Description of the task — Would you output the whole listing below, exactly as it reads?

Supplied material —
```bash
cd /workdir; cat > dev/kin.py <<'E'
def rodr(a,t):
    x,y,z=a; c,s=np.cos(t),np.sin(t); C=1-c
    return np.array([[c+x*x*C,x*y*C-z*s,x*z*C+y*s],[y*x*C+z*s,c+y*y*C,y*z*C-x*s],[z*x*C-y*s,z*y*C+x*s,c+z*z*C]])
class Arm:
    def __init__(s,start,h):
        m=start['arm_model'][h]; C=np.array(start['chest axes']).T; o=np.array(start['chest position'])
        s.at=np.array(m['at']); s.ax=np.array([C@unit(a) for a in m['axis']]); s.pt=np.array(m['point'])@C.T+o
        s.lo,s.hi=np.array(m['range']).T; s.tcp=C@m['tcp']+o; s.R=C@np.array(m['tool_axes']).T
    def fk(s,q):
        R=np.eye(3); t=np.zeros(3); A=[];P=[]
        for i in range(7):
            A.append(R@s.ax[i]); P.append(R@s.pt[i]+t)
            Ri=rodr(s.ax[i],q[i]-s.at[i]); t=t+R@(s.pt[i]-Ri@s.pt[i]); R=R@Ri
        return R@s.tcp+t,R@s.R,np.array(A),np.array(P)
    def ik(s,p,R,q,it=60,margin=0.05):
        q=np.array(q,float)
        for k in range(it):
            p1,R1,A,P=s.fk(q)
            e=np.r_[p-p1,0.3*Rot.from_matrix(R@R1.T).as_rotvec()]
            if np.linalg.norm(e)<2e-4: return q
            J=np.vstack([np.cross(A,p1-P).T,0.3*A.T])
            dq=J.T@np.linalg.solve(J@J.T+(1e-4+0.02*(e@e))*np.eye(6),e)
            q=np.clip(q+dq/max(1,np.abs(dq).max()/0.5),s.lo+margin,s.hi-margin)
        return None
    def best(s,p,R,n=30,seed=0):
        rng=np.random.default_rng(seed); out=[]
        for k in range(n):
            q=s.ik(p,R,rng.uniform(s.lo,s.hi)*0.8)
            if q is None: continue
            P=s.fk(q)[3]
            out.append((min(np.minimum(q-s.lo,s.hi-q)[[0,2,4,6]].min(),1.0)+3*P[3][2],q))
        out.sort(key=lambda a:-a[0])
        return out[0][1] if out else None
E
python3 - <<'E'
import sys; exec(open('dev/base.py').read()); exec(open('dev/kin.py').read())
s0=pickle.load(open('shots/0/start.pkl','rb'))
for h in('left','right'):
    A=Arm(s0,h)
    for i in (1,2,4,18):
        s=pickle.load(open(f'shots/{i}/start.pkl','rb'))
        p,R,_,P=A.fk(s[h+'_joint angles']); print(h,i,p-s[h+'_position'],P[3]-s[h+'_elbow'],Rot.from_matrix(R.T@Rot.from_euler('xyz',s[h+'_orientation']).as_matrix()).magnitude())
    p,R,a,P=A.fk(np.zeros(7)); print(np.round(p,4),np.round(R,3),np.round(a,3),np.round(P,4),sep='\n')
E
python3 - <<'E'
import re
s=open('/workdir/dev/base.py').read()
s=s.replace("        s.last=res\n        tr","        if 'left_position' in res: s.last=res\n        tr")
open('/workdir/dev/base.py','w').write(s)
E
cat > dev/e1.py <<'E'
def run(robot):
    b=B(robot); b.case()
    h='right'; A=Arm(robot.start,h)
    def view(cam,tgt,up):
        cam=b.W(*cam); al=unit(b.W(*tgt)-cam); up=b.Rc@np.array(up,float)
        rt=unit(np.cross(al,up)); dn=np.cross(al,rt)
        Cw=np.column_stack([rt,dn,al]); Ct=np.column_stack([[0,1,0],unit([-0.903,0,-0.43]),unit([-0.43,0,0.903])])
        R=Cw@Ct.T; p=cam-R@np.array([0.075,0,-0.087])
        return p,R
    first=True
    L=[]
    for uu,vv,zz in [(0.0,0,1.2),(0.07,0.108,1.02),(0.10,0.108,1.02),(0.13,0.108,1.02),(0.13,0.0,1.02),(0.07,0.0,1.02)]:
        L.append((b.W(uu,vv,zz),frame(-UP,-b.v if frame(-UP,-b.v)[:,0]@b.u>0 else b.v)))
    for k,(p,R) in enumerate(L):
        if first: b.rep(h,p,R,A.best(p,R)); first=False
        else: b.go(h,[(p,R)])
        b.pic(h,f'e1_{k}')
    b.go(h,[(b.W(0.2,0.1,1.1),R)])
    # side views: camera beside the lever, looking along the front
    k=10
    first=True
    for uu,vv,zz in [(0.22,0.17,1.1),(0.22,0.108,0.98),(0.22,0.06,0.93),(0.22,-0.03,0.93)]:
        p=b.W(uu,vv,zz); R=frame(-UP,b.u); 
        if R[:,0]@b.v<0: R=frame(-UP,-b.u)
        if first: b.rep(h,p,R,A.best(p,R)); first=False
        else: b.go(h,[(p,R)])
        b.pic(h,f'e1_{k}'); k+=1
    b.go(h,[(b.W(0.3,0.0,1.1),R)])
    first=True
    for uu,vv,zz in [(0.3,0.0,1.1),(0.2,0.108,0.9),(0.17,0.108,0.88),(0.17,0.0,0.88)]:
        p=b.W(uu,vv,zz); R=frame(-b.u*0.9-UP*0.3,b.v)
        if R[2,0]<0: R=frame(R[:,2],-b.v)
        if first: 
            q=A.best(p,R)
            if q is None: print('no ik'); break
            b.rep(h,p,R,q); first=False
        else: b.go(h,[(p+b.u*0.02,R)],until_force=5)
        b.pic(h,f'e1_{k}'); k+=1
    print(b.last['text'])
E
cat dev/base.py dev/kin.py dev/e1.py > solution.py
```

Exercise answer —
```bash
cd /workdir; cat > dev/kin.py <<'E'
def rodr(a,t):
    x,y,z=a; c,s=np.cos(t),np.sin(t); C=1-c
    return np.array([[c+x*x*C,x*y*C-z*s,x*z*C+y*s],[y*x*C+z*s,c+y*y*C,y*z*C-x*s],[z*x*C-y*s,z*y*C+x*s,c+z*z*C]])
class Arm:
    def __init__(s,start,h):
        m=start['arm_model'][h]; C=np.array(start['chest axes']).T; o=np.array(start['chest position'])
        s.at=np.array(m['at']); s.ax=np.array([C@unit(a) for a in m['axis']]); s.pt=np.array(m['point'])@C.T+o
        s.lo,s.hi=np.array(m['range']).T; s.tcp=C@m['tcp']+o; s.R=C@np.array(m['tool_axes']).T
    def fk(s,q):
        R=np.eye(3); t=np.zeros(3); A=[];P=[]
        for i in range(7):
            A.append(R@s.ax[i]); P.append(R@s.pt[i]+t)
            Ri=rodr(s.ax[i],q[i]-s.at[i]); t=t+R@(s.pt[i]-Ri@s.pt[i]); R=R@Ri
        return R@s.tcp+t,R@s.R,np.array(A),np.array(P)
    def ik(s,p,R,q,it=60,margin=0.05):
        q=np.array(q,float)
        for k in range(it):
            p1,R1,A,P=s.fk(q)
            e=np.r_[p-p1,0.3*Rot.from_matrix(R@R1.T).as_rotvec()]
            if np.linalg.norm(e)<2e-4: return q
            J=np.vstack([np.cross(A,p1-P).T,0.3*A.T])
            dq=J.T@np.linalg.solve(J@J.T+(1e-4+0.02*(e@e))*np.eye(6),e)
            q=np.clip(q+dq/max(1,np.abs(dq).max()/0.5),s.lo+margin,s.hi-margin)
        return None
    def best(s,p,R,n=30,seed=0):
        rng=np.random.default_rng(seed); out=[]
        for k in range(n):
            q=s.ik(p,R,rng.uniform(s.lo,s.hi)*0.8)
            if q is None: continue
            P=s.fk(q)[3]
            out.append((min(np.minimum(q-s.lo,s.hi-q)[[0,2,4,6]].min(),1.0)+3*P[3][2],q))
        out.sort(key=lambda a:-a[0])
        return out[0][1] if out else None
E
python3 - <<'E'
import sys; exec(open('dev/base.py').read()); exec(open('dev/kin.py').read())
s0=pickle.load(open('shots/0/start.pkl','rb'))
for h in('left','right'):
    A=Arm(s0,h)
    for i in (1,2,4,18):
        s=pickle.load(open(f'shots/{i}/start.pkl','rb'))
        p,R,_,P=A.fk(s[h+'_joint angles']); print(h,i,p-s[h+'_position'],P[3]-s[h+'_elbow'],Rot.from_matrix(R.T@Rot.from_euler('xyz',s[h+'_orientation']).as_matrix()).magnitude())
    p,R,a,P=A.fk(np.zeros(7)); print(np.round(p,4),np.round(R,3),np.round(a,3),np.round(P,4),sep='\n')
E
python3 - <<'E'
import re
s=open('/workdir/dev/base.py').read()
s=s.replace("        s.last=res\n        tr","        if 'left_position' in res: s.last=res\n        tr")
open('/workdir/dev/base.py','w').write(s)
E
cat > dev/e1.py <<'E'
def run(robot):
    b=B(robot); b.case()
    h='right'; A=Arm(robot.start,h)
    def view(cam,tgt,up):
        cam=b.W(*cam); al=unit(b.W(*tgt)-cam); up=b.Rc@np.array(up,float)
        rt=unit(np.cross(al,up)); dn=np.cross(al,rt)
        Cw=np.column_stack([rt,dn,al]); Ct=np.column_stack([[0,1,0],unit([-0.903,0,-0.43]),unit([-0.43,0,0.903])])
        R=Cw@Ct.T; p=cam-R@np.array([0.075,0,-0.087])
        return p,R
    first=True
    L=[]
    for uu,vv,zz in [(0.0,0,1.2),(0.07,0.108,1.02),(0.10,0.108,1.02),(0.13,0.108,1.02),(0.13,0.0,1.02),(0.07,0.0,1.02)]:
        L.append((b.W(uu,vv,zz),frame(-UP,-b.v if frame(-UP,-b.v)[:,0]@b.u>0 else b.v)))
    for k,(p,R) in enumerate(L):
        if first: b.rep(h,p,R,A.best(p,R)); first=False
        else: b.go(h,[(p,R)])
        b.pic(h,f'e1_{k}')
    b.go(h,[(b.W(0.2,0.1,1.1),R)])
    # side views: camera beside the lever, looking along the front
    k=10
    first=True
    for uu,vv,zz in [(0.22,0.17,1.1),(0.22,0.108,0.98),(0.22,0.06,0.93),(0.22,-0.03,0.93)]:
        p=b.W(uu,vv,zz); R=frame(-UP,b.u); 
        if R[:,0]@b.v<0: R=frame(-UP,-b.u)
        if first: b.rep(h,p,R,A.best(p,R)); first=False
        else: b.go(h,[(p,R)])
        b.pic(h,f'e1_{k}'); k+=1
    b.go(h,[(b.W(0.3,0.0,1.1),R)])
    first=True
    for uu,vv,zz in [(0.3,0.0,1.1),(0.2,0.108,0.9),(0.17,0.108,0.88),(0.17,0.0,0.88)]:
        p=b.W(uu,vv,zz); R=frame(-b.u*0.9-UP*0.3,b.v)
        if R[2,0]<0: R=frame(R[:,2],-b.v)
        if first: 
            q=A.best(p,R)
            if q is None: print('no ik'); break
            b.rep(h,p,R,q); first=False
        else: b.go(h,[(p+b.u*0.02,R)],until_force=5)
        b.pic(h,f'e1_{k}'); k+=1
    print(b.last['text'])
E
cat dev/base.py dev/kin.py dev/e1.py > solution.py
```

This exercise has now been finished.